Originally Posted by rickt300
Originally Posted by RPN
I grew up with both, and don't really care which I use, as long as the lathe, mill or whatever is graduated in the same system.

A standard metric micrometer is graduated in hundredths of a millimetre, which is a smaller dimension than the thousandths of an inch a standard Imperial mic is showing. No big deal either way, and there isn't a lot outside of toolmaking that requires more accuracy than +-0.01mm (slightly smaller than half a thou).

Fabricating in mm I find easier than converting to Imperial - adding 64ths, eighths and the rest is just a pain in the butt. 620mm + 510mm is a simple thing, 2' 13/32" + 1' 6 5/64" - who needs that bs?

As for volume and weight, easy win to metric. A litre of water weighs a kilogram, a thousand of them weigh a ton and they fill a cubic metre. Thermal calcs are the same win to metric.

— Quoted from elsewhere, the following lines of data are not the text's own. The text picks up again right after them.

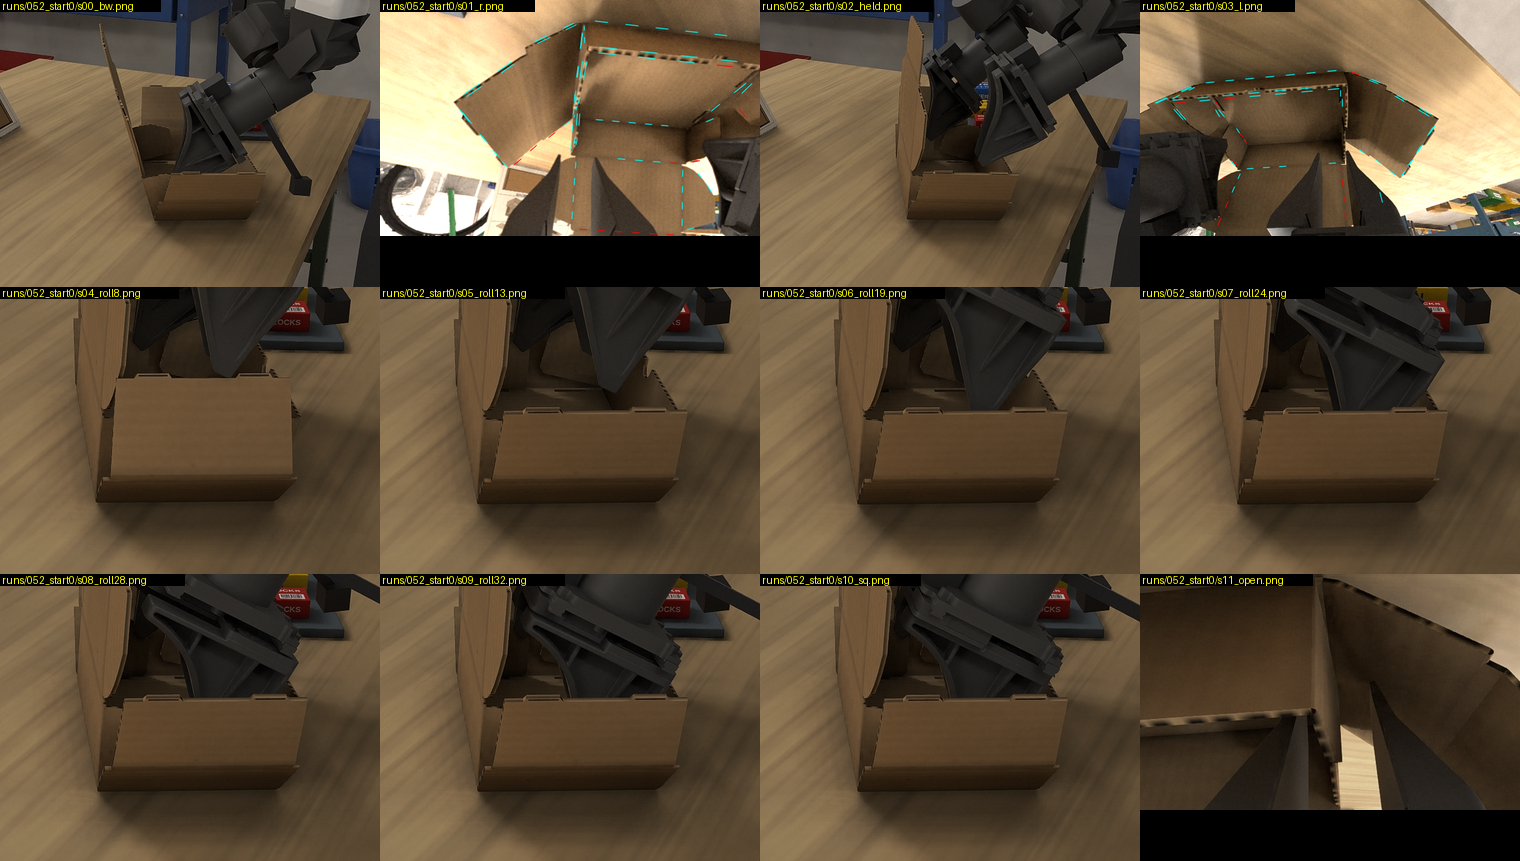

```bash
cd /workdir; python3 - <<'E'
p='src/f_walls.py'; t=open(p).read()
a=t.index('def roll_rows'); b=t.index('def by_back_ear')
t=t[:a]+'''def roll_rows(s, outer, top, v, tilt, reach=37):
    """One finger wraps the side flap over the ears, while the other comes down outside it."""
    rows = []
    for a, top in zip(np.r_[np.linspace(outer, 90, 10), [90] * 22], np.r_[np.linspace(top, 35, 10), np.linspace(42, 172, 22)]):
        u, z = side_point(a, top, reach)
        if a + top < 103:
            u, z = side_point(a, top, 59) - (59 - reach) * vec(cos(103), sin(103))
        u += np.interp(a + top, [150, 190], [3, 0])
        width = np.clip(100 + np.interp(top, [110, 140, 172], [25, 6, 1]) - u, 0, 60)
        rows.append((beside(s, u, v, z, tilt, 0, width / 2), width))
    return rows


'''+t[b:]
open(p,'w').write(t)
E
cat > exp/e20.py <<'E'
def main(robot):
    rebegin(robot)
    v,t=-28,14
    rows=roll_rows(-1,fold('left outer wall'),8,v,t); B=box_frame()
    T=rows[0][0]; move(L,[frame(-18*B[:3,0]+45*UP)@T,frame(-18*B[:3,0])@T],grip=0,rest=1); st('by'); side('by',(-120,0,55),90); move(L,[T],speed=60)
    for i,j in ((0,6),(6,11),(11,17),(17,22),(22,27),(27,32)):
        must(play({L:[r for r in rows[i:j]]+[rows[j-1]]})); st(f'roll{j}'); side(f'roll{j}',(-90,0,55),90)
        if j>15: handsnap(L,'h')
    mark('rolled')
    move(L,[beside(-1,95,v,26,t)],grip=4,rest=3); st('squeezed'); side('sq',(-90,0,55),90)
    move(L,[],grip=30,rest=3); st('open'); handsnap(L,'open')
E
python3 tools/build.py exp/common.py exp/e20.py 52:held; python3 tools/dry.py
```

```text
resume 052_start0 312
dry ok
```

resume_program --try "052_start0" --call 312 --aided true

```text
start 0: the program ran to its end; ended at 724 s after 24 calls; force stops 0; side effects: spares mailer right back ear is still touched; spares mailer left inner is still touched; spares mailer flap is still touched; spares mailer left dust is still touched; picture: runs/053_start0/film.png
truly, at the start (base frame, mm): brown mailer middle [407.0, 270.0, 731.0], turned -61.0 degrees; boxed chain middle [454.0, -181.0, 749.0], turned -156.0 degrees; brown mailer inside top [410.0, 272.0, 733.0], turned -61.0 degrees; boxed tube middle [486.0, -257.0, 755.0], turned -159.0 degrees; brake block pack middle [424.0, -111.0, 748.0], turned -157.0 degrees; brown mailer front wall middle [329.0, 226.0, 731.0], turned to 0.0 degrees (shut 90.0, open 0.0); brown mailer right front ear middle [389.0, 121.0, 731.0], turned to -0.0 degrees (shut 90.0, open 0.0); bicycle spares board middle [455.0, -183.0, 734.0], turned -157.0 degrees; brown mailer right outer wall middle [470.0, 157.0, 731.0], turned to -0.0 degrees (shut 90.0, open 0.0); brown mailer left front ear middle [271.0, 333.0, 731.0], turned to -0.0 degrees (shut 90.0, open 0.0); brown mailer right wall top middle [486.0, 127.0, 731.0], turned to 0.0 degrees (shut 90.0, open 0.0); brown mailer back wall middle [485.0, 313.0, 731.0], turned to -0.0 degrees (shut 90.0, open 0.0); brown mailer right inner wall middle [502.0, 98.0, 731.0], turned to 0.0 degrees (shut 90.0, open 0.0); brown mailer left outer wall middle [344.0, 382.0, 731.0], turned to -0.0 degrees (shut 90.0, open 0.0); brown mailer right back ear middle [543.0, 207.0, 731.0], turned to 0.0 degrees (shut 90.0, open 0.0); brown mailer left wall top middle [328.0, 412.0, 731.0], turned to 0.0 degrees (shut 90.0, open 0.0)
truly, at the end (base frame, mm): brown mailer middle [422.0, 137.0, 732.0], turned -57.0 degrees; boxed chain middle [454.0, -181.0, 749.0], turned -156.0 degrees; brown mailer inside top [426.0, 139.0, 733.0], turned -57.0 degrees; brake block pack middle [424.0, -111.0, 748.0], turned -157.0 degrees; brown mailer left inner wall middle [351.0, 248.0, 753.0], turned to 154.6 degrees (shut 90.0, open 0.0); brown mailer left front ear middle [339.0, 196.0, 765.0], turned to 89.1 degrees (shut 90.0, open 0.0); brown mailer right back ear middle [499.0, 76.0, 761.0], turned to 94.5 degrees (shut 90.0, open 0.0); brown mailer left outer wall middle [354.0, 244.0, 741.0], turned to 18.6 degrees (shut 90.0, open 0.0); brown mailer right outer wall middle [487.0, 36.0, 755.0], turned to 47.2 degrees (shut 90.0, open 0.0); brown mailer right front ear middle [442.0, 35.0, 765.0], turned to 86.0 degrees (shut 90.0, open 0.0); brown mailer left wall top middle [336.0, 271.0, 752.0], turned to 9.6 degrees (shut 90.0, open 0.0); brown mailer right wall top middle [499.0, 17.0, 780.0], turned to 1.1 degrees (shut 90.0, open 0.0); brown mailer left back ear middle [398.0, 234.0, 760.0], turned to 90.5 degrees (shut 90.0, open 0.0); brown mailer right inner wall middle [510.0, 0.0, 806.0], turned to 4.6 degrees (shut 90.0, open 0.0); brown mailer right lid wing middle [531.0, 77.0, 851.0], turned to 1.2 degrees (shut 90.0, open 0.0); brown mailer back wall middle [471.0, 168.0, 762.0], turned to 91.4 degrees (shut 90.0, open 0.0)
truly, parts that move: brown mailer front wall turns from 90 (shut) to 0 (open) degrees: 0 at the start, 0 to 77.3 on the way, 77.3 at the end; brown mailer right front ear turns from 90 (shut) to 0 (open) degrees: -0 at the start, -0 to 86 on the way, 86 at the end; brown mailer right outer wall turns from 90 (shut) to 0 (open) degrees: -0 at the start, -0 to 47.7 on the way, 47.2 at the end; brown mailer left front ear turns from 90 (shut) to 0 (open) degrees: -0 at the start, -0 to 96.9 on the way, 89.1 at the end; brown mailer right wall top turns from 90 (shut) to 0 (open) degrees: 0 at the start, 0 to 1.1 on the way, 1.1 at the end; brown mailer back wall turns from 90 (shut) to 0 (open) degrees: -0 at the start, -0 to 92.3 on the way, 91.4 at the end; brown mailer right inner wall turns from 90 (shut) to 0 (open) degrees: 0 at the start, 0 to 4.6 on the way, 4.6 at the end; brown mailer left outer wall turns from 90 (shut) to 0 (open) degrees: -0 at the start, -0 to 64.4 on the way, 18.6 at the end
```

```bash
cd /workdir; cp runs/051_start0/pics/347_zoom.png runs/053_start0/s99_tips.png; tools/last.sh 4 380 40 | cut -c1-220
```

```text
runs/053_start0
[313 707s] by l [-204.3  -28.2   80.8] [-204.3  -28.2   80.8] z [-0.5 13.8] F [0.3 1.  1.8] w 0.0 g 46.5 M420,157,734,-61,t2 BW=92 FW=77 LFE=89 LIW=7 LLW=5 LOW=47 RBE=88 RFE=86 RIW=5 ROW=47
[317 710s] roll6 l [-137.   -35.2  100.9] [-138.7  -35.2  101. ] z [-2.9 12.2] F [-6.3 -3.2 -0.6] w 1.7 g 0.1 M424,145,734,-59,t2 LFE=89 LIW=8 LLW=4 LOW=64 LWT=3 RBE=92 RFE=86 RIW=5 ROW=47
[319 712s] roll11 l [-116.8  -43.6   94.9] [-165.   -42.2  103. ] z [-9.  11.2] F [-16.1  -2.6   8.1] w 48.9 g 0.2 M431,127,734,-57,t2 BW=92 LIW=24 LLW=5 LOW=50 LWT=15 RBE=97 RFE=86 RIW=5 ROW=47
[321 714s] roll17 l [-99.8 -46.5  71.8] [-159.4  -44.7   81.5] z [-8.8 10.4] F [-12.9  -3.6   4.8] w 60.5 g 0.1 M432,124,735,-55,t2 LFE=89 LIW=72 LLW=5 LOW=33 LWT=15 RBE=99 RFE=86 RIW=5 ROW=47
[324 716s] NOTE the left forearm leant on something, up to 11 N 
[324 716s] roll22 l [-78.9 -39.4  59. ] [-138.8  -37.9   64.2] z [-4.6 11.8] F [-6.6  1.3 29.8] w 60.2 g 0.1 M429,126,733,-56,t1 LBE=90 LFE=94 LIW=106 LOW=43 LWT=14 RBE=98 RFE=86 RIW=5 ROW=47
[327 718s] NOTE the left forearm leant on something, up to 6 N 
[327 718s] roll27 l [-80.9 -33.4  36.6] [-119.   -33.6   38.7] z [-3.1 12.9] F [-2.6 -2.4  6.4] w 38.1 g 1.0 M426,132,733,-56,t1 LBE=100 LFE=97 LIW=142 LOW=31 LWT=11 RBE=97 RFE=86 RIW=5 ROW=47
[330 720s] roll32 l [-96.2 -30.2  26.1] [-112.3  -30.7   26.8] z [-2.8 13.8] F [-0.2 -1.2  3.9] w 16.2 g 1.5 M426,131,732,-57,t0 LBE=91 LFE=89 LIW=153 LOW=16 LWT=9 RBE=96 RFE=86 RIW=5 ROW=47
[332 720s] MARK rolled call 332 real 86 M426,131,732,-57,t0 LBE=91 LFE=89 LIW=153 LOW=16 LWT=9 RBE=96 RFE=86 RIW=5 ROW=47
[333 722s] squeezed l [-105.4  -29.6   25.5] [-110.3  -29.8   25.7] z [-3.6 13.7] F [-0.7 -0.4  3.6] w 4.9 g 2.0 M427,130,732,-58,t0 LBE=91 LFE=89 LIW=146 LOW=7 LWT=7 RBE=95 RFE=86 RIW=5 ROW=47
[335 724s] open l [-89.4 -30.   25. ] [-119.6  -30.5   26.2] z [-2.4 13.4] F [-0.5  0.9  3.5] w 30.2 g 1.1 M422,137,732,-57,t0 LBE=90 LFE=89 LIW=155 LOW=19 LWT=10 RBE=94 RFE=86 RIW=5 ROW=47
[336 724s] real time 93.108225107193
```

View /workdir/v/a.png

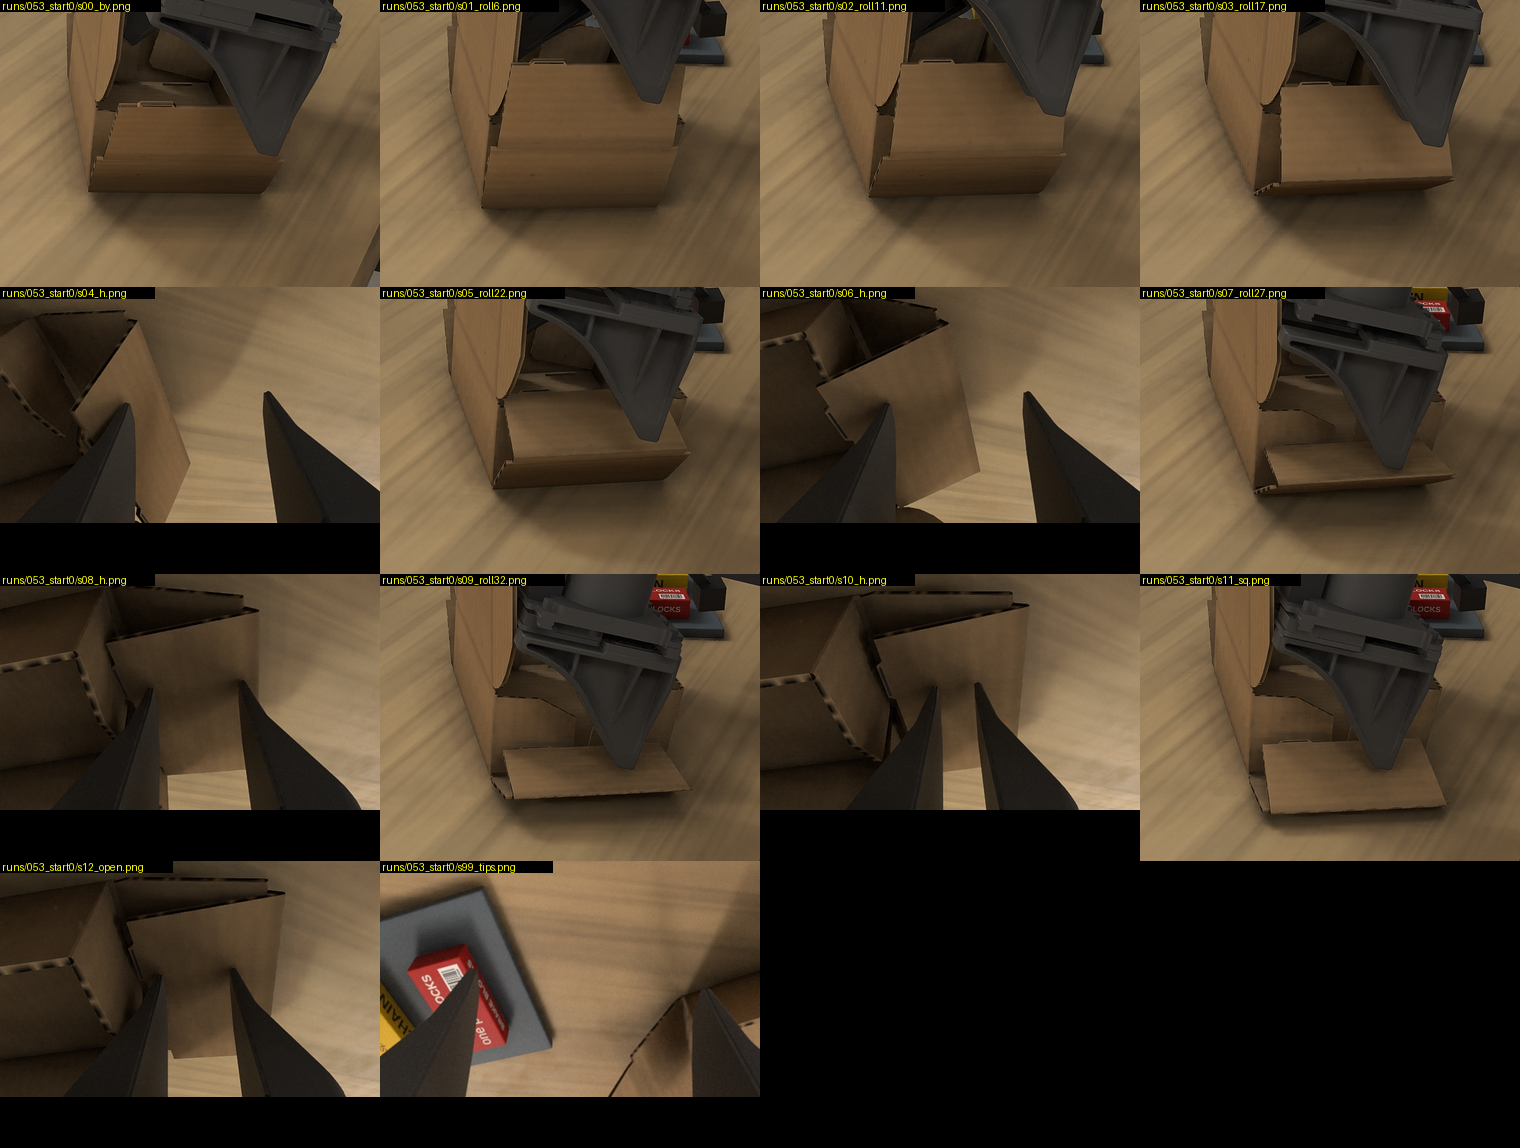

It's a bit like learning another language - it all seems clumsy until it falls into place, then it's easy.

Typically you would measure parts that long with a scale or a steel tape and either method is easy. And why would you be adding such dimensions anyway? Typically overall lengths are on the print. Adding fractions is too hard for you? Usually dimensions listed in fractions have large tolerances. The point is either way of measuring is pretty easy with the win going to SAE. By the way a thousand Kilos does not weigh a ton. That said are teaspoons, tablespoons and fractions of cups all that hard to follow? Quarts and gallon beyond your ability to grasp? Public school?

What does metric ton mean?
1000 kilograms


People who choose to brew up their own storms bitch loudest about the rain.